What issues do these motifs implicitly or explicitly draw our attention to?  What might the author's point be in doing this? 

(7) If we have tuned in to any foils at work in the story, we'll want in our subsequent readings to refine our sense of exactly what is at stake in these.

What categories do these systematic contrasts bring into relief?  And how do these hook up, in their implications, with other issues and ideas we've detected at work in the story, and with the feelings the story arouses in us as we further reflect upon it?

(8) Are there any objects or actions (e.g., gestures) or situations that the story presents that invite being taken symbolically, in addition to whatever role they may play as realistic facts within the story's action?

Something comes to symbolize something else by virtue of some relationships of likeness or association (or both) between the signifying thing (object, action, situation) and the signified. What issues might attach in turn to the relationships that connect the symbolic element with what it seems to point to?  And what might the role of these issues be in the story's overall theme?


If you are reading a story in an anthology, it may be that the editor has followed it up with a set of questions.  It is well not to look at these until you have read through the story once.

But also make it a habit to consider these questions carefully after your first reading.  For each question:

Skillful reading is more than being able to answer questions appropriate for the story you're reading.  Even more fundamentally, it requires that we catch on to what questions the story is expecting us to raise.  A crucial way in which we pick up the art of tuning in to the questions different kinds of stories are calculated to get us to be curious about is to try to "think behind" questions we see experienced readers pursuing.
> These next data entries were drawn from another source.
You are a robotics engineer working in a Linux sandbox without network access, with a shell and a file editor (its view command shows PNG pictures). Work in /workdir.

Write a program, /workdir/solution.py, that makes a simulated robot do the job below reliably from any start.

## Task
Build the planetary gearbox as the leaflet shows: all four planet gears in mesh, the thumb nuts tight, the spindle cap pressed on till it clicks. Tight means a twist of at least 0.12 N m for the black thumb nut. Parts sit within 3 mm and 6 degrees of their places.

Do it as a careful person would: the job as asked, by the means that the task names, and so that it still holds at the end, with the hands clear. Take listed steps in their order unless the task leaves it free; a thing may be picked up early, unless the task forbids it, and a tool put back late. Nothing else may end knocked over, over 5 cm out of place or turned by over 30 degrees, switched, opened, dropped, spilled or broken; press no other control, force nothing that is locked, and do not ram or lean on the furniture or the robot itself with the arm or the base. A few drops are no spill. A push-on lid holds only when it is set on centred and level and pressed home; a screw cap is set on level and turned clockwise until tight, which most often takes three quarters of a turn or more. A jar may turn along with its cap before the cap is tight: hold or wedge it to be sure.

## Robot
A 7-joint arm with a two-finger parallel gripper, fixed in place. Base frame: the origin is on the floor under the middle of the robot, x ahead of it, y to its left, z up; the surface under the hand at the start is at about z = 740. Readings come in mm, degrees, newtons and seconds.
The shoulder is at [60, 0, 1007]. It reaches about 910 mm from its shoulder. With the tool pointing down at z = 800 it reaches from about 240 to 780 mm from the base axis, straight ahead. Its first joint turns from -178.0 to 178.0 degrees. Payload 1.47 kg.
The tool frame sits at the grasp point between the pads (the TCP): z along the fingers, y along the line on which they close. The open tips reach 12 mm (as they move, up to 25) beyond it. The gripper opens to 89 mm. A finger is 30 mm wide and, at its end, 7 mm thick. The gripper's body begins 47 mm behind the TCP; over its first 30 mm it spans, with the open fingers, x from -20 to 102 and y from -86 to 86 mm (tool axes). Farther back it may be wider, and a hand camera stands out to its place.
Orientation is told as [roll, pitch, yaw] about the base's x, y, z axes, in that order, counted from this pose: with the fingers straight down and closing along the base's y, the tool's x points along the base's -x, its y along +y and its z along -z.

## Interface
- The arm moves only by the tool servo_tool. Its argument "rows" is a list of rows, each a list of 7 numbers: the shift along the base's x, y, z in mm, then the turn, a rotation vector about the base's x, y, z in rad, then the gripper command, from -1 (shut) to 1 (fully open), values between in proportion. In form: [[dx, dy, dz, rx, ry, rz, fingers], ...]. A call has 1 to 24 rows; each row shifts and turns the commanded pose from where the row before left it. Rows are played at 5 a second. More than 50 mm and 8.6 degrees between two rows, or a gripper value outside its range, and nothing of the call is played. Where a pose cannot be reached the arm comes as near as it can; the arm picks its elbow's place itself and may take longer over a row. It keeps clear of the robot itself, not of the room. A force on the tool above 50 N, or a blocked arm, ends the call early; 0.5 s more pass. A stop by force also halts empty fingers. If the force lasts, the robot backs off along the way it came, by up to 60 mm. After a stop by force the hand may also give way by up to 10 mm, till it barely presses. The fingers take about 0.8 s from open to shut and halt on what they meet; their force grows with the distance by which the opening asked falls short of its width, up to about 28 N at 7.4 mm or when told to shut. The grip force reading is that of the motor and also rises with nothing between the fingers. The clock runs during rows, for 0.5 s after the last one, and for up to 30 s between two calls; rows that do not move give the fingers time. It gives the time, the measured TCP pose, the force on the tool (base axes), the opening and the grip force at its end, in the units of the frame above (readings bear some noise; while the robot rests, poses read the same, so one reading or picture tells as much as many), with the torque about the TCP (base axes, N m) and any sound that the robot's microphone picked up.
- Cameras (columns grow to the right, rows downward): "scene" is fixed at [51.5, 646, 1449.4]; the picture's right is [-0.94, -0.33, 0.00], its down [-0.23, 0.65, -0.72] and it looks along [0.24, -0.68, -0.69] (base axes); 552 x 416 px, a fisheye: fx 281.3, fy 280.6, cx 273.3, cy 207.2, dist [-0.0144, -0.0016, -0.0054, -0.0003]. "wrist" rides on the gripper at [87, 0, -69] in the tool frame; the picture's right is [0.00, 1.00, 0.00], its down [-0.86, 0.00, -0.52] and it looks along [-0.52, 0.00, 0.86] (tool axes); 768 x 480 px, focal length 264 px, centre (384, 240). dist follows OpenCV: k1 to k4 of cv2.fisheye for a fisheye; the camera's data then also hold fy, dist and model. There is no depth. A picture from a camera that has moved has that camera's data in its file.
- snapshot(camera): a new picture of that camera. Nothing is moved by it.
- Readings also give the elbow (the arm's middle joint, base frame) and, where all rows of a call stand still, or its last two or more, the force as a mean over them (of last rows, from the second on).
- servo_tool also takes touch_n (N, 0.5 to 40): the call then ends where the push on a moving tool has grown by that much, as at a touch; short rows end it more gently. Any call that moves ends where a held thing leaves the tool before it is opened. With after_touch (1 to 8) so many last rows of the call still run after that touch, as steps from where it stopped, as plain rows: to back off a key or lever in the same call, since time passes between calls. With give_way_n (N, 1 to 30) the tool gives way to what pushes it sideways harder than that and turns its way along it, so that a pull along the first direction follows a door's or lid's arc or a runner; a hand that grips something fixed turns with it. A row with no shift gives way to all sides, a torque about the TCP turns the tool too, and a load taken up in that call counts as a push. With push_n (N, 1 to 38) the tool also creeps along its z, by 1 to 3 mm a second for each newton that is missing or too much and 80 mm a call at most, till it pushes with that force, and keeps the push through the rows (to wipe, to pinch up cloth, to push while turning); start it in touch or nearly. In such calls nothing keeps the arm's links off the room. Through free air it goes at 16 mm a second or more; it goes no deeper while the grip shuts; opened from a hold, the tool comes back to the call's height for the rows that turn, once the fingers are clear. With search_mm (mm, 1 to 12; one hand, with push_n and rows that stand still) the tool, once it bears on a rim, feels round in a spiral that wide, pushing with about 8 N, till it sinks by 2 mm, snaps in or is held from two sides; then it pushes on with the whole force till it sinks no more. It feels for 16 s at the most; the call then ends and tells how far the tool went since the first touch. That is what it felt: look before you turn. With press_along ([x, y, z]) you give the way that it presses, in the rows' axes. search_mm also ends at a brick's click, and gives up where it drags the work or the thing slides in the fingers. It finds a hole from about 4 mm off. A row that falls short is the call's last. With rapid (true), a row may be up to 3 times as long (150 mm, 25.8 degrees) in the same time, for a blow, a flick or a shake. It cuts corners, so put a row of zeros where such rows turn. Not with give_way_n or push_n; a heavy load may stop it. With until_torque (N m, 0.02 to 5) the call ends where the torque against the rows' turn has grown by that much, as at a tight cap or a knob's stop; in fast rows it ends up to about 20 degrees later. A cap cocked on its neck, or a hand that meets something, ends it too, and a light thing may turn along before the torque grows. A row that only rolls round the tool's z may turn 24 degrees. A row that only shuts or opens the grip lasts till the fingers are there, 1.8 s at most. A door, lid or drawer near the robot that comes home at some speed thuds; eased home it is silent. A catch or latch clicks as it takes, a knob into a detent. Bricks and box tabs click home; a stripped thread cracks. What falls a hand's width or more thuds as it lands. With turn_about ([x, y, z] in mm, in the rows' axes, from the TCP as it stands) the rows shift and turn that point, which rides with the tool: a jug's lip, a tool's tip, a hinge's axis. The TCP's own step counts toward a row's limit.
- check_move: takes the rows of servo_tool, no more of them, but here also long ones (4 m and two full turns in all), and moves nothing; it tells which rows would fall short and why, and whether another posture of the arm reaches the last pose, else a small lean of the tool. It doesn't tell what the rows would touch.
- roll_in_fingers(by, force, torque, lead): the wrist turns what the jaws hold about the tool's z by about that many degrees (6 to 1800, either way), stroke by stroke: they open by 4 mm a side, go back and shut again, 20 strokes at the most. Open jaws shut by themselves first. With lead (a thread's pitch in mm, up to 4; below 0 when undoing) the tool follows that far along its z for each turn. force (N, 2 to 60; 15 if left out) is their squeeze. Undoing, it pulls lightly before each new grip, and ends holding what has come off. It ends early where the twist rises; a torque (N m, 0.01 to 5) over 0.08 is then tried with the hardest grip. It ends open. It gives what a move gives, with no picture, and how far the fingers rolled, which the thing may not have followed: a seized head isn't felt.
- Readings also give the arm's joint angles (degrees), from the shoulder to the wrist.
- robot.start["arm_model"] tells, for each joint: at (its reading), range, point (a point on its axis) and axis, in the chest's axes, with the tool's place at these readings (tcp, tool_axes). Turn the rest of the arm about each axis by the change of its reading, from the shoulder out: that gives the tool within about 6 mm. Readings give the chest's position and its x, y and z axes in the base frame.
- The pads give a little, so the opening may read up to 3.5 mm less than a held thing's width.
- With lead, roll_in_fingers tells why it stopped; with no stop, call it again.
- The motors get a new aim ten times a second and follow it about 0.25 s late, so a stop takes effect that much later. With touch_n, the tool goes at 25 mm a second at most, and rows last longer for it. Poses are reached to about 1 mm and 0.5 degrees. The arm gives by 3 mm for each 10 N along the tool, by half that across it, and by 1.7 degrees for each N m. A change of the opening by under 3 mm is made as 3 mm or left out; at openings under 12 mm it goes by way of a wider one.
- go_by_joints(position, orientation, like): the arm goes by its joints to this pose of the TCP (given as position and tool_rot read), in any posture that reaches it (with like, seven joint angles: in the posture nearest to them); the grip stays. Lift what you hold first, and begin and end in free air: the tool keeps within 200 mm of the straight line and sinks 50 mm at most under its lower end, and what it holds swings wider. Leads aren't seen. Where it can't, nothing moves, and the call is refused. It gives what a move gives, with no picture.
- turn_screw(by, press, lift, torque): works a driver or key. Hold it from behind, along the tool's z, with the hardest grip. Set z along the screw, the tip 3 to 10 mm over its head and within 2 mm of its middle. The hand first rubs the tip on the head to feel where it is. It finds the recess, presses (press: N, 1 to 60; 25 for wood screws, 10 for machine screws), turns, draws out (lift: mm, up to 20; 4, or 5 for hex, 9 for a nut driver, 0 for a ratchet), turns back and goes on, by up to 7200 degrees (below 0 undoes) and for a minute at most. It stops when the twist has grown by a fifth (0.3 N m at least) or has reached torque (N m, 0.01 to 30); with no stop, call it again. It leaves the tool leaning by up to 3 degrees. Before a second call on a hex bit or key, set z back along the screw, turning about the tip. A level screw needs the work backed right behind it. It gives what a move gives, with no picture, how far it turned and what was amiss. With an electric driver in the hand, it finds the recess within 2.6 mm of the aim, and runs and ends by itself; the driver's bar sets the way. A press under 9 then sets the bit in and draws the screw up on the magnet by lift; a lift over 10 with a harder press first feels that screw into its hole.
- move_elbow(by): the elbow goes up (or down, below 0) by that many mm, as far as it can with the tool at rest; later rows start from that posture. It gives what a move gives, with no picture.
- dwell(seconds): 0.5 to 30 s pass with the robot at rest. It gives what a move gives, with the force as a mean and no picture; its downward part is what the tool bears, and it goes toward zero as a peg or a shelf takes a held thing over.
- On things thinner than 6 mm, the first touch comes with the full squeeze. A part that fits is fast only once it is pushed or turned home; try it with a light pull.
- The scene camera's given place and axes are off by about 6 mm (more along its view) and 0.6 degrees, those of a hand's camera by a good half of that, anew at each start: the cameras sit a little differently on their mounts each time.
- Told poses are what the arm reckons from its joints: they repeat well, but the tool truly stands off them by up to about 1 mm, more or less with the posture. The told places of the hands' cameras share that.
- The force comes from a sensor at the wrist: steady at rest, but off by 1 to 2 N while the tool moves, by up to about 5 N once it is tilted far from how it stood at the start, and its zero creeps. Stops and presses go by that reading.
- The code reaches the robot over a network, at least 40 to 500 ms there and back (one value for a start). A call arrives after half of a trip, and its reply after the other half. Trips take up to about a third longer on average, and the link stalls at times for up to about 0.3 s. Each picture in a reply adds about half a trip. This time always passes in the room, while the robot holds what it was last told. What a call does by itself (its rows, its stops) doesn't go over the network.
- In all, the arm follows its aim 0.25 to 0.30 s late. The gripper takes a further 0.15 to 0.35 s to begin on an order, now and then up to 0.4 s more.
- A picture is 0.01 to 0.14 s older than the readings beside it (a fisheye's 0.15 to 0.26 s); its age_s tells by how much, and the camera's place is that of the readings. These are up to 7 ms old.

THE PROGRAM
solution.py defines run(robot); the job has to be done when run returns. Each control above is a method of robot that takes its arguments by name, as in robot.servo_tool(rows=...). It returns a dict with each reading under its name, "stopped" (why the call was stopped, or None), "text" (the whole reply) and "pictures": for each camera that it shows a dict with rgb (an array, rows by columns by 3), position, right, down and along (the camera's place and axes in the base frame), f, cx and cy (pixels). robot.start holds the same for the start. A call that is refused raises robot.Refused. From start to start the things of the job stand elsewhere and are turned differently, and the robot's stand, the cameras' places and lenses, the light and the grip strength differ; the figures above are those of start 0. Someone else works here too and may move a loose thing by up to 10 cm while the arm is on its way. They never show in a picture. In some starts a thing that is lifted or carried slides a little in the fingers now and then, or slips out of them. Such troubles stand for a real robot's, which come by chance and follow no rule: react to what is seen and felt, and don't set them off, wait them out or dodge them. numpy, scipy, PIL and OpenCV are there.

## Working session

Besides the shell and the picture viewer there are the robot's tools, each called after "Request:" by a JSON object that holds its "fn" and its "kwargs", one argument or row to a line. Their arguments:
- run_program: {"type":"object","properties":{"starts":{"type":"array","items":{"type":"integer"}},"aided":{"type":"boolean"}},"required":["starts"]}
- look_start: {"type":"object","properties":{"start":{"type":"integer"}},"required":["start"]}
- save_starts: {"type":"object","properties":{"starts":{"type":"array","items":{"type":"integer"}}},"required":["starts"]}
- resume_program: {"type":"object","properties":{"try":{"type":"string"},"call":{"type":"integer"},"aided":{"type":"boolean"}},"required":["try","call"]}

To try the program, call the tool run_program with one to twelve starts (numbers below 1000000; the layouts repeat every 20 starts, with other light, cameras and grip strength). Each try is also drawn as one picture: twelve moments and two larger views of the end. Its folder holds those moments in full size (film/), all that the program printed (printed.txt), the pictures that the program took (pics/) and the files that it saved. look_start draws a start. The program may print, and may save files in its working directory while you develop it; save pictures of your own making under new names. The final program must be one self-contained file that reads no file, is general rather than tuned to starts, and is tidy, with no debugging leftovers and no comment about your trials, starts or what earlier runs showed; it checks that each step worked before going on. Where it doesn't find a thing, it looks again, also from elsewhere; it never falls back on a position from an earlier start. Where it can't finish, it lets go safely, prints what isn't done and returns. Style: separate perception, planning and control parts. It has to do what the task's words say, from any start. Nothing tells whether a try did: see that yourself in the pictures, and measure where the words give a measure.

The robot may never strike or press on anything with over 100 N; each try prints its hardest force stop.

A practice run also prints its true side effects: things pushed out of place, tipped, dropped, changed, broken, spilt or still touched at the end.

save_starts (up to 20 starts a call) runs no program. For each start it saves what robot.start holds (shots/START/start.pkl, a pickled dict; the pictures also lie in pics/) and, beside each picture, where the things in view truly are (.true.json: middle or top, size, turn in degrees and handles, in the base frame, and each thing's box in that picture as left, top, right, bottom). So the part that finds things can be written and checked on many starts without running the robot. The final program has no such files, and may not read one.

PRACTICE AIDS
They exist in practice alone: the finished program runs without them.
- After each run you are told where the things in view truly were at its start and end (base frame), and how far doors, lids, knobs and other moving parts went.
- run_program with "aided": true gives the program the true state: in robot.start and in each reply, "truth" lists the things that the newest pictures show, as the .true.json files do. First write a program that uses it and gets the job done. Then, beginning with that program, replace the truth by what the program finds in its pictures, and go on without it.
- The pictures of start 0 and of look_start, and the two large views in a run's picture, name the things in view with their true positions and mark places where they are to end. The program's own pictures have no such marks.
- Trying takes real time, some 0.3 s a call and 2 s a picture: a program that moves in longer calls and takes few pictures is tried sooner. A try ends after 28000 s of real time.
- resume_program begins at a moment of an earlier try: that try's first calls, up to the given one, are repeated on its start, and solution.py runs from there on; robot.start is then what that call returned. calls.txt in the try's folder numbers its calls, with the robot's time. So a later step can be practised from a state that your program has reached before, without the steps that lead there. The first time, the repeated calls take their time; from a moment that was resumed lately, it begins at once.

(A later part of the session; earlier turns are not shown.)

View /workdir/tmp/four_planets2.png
A useful angle to take towards the questions your editor may have provided is to try to relate them to the various agendas of curiosity described above. Where can you figure that the editor was bringing to bear, as part of his or her habitual curiosity with stories, some or another version of the questions proposed above?  How, that is, are the questions you find in the anthology customized versions (adapted to the particular facts and features of the story they are specifically about) of the questions that make up this "all purpose" study guide?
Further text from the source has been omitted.